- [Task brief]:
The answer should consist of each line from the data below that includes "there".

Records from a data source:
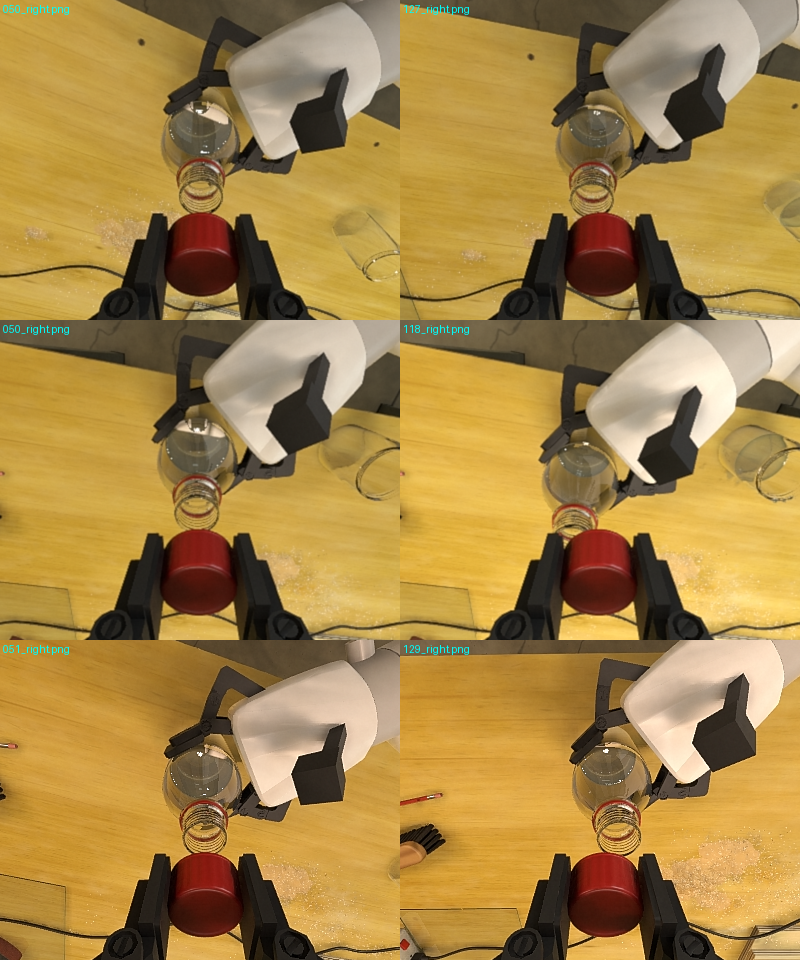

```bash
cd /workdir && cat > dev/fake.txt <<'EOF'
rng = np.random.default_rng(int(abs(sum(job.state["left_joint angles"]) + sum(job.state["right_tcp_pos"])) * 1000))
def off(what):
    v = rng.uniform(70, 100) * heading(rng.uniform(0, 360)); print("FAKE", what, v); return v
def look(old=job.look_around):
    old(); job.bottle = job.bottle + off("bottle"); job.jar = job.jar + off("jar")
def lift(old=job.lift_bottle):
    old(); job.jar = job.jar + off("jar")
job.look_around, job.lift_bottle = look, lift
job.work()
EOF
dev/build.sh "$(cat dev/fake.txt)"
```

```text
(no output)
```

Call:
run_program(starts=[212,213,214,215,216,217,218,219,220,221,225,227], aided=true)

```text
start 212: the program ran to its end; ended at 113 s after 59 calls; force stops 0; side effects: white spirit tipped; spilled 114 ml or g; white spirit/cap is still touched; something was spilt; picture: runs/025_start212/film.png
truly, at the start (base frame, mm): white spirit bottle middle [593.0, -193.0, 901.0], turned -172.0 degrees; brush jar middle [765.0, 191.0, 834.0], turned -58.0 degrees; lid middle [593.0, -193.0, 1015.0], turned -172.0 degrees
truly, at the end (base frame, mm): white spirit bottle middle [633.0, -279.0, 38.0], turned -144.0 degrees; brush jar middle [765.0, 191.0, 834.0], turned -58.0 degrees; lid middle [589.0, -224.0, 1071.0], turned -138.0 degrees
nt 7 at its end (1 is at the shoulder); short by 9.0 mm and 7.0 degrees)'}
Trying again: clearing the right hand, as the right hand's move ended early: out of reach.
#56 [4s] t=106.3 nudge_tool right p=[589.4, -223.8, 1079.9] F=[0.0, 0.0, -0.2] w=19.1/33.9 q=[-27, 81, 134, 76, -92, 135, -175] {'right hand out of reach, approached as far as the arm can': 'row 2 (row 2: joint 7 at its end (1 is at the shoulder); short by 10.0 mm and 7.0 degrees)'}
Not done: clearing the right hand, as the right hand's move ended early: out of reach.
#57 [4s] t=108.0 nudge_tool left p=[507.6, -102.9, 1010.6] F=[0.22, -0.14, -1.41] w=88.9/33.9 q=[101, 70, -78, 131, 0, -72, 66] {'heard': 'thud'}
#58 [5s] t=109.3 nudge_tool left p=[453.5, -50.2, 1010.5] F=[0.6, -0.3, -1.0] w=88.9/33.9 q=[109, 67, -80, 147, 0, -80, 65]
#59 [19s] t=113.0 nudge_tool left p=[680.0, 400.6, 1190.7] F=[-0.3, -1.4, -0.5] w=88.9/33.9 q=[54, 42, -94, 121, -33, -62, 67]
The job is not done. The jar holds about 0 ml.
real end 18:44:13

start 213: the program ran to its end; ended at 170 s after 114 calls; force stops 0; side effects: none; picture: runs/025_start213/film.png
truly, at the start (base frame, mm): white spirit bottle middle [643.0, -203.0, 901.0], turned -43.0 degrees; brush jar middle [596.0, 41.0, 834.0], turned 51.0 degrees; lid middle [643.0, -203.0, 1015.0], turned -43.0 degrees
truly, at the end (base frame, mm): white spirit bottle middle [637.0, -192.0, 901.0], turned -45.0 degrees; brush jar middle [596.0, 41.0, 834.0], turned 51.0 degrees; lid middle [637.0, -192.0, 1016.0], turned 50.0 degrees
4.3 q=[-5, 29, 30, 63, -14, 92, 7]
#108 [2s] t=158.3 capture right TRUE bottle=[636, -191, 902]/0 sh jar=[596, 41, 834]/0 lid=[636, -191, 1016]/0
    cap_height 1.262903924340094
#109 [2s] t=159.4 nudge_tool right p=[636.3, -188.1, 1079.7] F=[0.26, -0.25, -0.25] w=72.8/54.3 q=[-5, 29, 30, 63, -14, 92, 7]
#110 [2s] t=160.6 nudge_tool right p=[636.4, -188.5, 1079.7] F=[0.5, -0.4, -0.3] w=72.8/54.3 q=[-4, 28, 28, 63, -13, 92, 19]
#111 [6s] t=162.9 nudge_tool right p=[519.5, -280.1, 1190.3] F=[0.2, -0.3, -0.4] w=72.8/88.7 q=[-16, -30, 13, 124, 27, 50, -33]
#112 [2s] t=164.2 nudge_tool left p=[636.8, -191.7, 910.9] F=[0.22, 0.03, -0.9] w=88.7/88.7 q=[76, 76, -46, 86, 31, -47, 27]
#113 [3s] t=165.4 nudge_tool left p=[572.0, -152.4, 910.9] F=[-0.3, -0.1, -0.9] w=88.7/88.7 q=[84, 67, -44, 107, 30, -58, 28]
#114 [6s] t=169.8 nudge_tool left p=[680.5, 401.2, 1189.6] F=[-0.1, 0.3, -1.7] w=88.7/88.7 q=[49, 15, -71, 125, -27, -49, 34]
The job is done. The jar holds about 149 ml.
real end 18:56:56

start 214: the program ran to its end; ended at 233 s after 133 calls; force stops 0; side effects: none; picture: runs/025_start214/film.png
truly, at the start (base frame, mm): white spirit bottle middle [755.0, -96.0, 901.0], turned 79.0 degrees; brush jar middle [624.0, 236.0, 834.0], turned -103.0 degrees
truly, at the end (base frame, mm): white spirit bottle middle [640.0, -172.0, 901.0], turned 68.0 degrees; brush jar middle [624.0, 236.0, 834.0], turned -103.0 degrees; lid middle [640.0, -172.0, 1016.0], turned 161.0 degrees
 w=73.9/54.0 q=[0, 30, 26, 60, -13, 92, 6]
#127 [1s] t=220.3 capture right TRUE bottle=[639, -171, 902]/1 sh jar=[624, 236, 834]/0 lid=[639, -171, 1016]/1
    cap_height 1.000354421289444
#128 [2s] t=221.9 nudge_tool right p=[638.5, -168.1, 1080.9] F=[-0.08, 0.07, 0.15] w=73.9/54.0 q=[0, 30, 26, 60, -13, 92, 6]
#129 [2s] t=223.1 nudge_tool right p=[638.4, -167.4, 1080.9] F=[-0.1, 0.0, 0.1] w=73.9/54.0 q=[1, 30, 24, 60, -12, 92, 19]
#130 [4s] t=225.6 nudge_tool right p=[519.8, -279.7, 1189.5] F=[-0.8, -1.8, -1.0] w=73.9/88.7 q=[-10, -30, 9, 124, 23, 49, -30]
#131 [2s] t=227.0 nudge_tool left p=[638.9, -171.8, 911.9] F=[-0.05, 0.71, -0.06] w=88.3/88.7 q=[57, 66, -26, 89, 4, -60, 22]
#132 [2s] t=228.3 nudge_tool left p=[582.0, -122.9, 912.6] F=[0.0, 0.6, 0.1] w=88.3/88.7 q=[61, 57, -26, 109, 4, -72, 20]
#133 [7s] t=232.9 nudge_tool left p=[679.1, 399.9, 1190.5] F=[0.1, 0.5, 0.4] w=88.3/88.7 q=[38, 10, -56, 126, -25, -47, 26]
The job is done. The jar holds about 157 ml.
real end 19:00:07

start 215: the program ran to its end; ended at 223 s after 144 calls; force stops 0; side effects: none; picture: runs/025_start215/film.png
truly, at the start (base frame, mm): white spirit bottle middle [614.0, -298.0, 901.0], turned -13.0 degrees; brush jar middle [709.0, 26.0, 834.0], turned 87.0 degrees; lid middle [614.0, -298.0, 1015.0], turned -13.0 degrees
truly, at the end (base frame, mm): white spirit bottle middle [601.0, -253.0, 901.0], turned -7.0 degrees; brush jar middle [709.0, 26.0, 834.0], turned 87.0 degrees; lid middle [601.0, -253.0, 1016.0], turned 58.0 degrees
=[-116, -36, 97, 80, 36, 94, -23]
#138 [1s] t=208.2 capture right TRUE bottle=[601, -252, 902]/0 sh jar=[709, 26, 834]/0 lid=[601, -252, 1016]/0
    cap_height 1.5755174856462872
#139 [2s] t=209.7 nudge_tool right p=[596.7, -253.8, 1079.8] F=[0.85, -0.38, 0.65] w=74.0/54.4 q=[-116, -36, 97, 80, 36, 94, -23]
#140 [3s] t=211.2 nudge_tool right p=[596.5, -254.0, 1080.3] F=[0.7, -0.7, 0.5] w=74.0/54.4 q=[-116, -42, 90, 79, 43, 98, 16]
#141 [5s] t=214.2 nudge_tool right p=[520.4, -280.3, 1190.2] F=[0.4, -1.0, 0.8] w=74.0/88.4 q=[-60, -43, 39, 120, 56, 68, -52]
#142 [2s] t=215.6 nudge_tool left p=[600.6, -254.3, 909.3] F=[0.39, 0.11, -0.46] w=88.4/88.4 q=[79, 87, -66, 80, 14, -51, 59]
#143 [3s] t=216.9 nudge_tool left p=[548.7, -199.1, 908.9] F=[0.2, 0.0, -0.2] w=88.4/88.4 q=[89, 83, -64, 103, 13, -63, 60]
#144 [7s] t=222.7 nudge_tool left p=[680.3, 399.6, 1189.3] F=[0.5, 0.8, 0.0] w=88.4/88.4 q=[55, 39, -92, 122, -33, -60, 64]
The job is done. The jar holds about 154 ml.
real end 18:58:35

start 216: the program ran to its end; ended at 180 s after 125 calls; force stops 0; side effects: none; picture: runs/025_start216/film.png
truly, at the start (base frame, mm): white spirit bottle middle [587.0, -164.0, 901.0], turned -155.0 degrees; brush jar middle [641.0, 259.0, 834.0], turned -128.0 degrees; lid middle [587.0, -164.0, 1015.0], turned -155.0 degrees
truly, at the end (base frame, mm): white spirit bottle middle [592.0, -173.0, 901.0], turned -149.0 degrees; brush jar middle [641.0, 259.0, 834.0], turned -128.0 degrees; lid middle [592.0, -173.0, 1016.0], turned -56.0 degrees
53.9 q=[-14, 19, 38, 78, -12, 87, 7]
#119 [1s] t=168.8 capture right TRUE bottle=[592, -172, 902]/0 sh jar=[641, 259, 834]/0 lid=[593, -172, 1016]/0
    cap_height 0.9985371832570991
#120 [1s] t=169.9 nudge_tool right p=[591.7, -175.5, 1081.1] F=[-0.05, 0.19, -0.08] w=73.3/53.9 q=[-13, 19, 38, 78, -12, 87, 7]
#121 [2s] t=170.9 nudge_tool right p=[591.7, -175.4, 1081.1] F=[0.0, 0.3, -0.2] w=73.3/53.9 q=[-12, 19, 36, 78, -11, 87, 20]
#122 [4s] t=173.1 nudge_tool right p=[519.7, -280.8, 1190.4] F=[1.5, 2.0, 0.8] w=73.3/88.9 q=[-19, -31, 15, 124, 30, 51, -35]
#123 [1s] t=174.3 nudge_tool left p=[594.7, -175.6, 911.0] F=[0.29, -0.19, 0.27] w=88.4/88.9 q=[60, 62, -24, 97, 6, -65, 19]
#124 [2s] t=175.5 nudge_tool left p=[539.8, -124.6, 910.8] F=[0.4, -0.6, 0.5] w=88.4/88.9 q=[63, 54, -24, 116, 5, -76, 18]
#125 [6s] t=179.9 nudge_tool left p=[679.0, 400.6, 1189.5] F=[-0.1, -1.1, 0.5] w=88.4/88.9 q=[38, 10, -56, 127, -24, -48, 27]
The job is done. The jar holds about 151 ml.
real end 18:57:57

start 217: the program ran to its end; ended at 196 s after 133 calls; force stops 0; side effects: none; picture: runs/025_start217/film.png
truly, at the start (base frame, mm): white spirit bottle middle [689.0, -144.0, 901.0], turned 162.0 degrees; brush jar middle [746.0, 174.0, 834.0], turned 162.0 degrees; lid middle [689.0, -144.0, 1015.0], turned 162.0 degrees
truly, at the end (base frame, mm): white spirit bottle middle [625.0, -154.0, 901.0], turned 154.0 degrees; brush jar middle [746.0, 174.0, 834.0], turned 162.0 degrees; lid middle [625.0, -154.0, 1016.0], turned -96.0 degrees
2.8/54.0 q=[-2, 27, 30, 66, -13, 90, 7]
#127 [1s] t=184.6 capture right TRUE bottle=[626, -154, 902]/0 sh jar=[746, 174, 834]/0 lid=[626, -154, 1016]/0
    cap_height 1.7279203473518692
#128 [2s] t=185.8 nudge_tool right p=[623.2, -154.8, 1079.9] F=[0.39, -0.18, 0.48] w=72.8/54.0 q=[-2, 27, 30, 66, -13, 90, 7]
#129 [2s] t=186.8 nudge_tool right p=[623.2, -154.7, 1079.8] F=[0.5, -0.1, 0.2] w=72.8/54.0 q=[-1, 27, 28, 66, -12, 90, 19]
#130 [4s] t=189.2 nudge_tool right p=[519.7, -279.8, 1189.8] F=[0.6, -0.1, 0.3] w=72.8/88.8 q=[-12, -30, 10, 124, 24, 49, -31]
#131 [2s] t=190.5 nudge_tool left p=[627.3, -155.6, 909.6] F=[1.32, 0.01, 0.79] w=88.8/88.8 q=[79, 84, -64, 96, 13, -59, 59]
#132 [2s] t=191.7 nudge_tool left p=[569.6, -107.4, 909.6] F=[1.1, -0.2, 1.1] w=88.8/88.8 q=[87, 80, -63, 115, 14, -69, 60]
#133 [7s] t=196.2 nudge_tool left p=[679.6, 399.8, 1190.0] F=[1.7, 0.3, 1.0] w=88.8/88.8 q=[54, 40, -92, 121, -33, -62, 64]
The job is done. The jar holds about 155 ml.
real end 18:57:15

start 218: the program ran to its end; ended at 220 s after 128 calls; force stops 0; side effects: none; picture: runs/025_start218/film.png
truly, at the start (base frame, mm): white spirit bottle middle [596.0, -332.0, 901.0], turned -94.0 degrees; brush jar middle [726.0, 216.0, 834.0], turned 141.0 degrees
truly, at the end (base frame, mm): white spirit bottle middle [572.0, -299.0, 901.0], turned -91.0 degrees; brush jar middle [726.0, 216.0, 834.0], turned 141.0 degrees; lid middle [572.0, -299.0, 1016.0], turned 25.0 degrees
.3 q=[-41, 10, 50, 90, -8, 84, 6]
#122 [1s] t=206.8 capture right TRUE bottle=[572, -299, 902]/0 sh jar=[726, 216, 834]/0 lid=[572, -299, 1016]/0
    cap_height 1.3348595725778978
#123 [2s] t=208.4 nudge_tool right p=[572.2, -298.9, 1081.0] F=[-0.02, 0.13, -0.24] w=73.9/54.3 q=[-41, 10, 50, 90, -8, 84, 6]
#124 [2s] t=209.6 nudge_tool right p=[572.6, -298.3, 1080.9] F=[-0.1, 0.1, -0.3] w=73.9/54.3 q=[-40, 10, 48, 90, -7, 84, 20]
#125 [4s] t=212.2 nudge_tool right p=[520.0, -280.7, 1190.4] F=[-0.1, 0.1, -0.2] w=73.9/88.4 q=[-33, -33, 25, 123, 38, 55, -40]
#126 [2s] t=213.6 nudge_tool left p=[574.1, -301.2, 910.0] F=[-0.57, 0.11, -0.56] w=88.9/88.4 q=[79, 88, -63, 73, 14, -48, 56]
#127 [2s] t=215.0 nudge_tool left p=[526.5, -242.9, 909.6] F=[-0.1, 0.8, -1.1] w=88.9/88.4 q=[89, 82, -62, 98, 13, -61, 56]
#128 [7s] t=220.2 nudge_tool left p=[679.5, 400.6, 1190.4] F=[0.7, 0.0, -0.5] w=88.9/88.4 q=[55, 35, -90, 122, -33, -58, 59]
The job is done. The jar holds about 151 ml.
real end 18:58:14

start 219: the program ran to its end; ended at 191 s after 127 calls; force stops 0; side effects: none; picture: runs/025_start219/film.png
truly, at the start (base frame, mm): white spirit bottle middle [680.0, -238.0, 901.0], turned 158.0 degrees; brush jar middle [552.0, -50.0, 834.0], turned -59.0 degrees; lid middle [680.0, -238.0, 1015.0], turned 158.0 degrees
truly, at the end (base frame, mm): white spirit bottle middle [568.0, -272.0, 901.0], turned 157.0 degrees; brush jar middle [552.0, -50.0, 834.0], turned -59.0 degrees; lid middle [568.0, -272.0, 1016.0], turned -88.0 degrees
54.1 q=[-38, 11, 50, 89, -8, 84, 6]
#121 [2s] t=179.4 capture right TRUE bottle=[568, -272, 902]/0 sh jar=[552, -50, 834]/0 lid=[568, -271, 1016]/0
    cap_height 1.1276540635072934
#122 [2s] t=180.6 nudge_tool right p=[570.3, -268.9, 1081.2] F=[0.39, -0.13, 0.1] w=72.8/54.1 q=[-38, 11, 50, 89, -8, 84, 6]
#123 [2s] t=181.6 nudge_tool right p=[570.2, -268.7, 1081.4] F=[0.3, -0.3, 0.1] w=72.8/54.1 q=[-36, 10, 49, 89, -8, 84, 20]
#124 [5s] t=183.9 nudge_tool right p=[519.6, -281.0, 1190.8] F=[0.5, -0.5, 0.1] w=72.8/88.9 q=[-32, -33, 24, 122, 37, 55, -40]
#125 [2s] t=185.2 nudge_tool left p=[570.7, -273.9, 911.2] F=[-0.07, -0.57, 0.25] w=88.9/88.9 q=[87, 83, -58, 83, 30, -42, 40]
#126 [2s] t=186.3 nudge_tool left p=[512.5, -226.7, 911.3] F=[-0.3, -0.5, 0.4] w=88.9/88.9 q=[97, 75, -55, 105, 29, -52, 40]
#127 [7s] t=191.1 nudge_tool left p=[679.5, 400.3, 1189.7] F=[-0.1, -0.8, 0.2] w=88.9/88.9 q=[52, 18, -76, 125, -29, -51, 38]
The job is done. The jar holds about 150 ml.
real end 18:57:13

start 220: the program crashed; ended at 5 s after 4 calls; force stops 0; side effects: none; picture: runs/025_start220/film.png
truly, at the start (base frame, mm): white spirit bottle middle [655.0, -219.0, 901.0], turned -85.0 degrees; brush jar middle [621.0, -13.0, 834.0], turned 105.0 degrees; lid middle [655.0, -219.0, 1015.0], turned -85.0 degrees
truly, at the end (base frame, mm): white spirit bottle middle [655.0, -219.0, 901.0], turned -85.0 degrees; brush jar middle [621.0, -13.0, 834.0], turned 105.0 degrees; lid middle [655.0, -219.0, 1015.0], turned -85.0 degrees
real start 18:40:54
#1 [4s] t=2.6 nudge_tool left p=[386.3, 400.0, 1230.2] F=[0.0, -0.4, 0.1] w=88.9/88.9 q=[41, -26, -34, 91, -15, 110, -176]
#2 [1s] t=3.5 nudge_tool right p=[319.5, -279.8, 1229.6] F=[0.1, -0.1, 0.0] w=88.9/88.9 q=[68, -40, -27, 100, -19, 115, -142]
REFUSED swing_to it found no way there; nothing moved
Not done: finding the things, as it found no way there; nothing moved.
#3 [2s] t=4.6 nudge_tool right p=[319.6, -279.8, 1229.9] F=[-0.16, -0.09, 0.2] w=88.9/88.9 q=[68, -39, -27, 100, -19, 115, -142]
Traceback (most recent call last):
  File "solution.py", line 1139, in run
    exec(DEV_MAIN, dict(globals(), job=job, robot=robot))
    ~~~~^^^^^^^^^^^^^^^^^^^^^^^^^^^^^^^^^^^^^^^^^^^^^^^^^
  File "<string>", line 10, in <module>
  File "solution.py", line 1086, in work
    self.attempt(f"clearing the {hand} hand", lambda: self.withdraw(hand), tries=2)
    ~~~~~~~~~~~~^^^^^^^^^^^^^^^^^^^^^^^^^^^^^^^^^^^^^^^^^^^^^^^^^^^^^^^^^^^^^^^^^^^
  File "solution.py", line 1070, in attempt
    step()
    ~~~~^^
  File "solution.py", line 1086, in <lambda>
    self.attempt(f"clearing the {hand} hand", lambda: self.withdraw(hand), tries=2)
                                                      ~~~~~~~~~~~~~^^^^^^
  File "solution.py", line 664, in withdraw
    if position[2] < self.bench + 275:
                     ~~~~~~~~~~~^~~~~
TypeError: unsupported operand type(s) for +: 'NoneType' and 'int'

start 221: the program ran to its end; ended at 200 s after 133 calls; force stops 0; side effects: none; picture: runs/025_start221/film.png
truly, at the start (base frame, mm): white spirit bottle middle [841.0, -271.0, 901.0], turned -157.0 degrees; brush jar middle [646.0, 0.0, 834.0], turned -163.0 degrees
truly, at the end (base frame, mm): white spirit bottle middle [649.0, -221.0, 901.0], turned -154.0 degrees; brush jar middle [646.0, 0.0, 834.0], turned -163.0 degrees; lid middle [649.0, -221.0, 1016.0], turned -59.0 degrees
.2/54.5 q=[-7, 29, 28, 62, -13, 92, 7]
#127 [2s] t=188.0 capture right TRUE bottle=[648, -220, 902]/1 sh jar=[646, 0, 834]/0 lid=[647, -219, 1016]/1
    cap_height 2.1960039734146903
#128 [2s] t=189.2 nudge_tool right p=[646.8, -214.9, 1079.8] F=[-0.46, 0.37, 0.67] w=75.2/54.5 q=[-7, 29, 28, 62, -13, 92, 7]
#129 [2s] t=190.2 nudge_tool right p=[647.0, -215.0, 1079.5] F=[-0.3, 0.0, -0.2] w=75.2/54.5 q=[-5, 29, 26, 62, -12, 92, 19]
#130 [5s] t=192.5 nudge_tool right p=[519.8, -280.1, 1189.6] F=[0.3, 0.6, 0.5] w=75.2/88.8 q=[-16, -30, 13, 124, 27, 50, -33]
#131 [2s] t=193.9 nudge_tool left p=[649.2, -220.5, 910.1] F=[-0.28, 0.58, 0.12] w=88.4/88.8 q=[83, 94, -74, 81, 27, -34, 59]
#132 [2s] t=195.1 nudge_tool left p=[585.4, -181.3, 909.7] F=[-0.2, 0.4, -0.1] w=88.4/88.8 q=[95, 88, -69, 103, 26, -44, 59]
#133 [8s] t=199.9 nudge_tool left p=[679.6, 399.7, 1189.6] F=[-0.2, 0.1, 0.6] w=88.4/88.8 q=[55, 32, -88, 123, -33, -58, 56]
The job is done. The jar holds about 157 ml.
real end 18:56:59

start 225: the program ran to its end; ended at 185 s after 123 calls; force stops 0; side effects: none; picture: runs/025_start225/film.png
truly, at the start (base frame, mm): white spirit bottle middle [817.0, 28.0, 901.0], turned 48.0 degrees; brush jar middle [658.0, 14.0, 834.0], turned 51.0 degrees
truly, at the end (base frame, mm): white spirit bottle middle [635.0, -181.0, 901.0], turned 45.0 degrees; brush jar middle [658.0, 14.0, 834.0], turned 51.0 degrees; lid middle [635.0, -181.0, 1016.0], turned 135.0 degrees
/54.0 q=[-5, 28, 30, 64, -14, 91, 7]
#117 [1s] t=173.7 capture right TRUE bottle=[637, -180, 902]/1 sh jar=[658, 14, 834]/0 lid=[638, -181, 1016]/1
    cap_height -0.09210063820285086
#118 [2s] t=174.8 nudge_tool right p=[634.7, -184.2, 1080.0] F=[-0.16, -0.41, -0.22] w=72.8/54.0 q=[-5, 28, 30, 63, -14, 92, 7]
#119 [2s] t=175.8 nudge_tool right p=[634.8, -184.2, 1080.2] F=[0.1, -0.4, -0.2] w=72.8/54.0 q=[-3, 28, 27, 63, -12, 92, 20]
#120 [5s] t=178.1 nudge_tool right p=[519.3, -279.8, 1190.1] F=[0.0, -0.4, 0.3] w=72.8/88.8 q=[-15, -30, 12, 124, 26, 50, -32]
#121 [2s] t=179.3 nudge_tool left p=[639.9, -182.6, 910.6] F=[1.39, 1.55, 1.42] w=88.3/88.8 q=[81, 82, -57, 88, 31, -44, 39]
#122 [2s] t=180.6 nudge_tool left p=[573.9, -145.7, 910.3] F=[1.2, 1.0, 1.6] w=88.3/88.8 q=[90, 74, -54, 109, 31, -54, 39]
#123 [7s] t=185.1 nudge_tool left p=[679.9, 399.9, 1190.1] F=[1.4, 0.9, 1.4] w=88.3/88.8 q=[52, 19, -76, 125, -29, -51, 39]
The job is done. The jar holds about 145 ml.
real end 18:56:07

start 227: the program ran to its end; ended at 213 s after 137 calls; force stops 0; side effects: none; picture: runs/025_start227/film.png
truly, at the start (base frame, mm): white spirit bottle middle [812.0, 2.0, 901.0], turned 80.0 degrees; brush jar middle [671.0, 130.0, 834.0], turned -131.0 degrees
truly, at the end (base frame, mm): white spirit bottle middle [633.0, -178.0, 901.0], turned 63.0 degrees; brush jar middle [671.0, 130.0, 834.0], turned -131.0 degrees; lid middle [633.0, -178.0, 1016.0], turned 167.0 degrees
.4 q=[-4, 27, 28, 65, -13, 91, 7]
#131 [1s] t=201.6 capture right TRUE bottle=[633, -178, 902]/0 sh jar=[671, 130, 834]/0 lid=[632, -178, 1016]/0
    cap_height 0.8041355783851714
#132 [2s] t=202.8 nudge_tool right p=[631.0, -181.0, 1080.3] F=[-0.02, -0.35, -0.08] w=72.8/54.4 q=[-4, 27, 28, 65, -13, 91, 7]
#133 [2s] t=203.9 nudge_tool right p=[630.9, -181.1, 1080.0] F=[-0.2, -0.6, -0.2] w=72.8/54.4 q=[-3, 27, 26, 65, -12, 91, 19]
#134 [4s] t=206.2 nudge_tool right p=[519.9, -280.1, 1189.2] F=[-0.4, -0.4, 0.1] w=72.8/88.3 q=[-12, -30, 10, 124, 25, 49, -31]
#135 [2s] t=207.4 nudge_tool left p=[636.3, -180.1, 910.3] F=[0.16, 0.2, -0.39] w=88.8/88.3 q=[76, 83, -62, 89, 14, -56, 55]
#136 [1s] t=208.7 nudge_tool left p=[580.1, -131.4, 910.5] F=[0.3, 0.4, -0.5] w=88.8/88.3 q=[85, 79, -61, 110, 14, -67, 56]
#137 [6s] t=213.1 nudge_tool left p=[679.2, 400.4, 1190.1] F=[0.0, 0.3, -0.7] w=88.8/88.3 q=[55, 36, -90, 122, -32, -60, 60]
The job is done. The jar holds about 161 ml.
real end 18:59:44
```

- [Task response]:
REFUSED swing_to it found no way there; nothing moved
Not done: finding the things, as it found no way there; nothing moved.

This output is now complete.